Staff Response Times in the Epilepsy Monitoring Unit: A Study of Diurnal/Nocturnal Variability.
Abstract number :
2.157
Submission category :
4. Clinical Epilepsy
Year :
2015
Submission ID :
2327784
Source :
www.aesnet.org
Presentation date :
12/6/2015 12:00:00 AM
Published date :
Nov 13, 2015, 12:43 PM
Authors :
Natalie Witek, Susannah Cornes, Manu Hegde
Rationale: While inpatient epilepsy monitoring units (EMU) are generally safe, seizures in this setting can still produce significant morbidity. The recent MORTEMUS study revealed that the most feared consequence of an unattended seizure – sudden unexpected death in epilepsy (SUDEP) – does occur rarely in the EMU, and all cases identified occurred in the evening.
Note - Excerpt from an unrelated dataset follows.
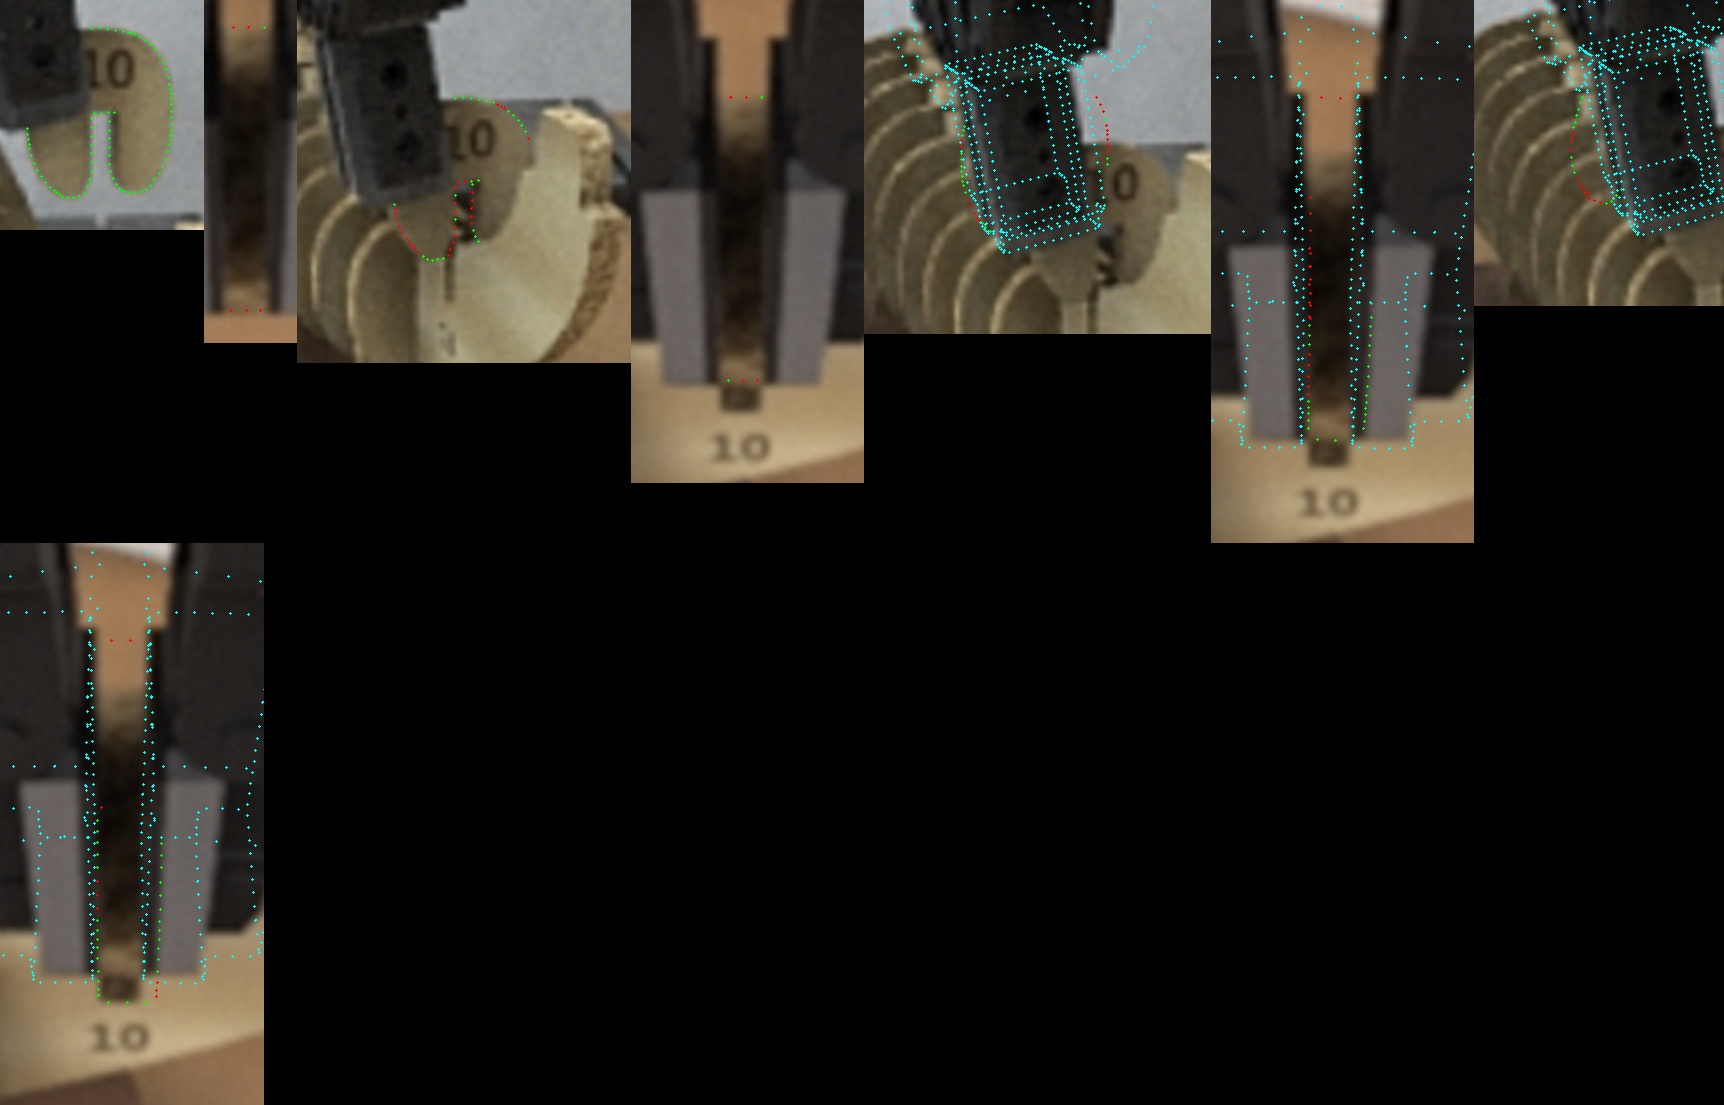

We hypothesized that unwitnessed seizures would be more likely to occur during the night shift, and that response times to unwitnessed seizures would be slower at night due to fatigue, staffing levels, experience levels, or other variables.Methods: We performed a retrospective video EEG review of all seizures captured in 15 patients admitted to our EMU during a 4-week period in 2014. We measured the time between electrographic seizure onset and the arrival of an attendant at the bedside.Results: We identified 16 diurnal and 14 nocturnal seizures. The median response time during the day shift was approximately 22 seconds (SD 28 seconds) versus 49 seconds (SD 93 seconds) during the night shift (Mann-Whitney U Test; p=<0.03). Three subtle or subclinical seizures were excluded, as was one prolonged seizure lasting nearly 18 minutes. Excluded seizures occurred during the night shift and had longer response times.Conclusions: These preliminary findings indicate a statistically significant delay in response times to seizures in the EMU during the night shift. More research is needed into human factors, systems issues, or patient-related/physiological factors that slow response times to nocturnal seizures, and whether addressing these factors can improve patient safety in the EMU.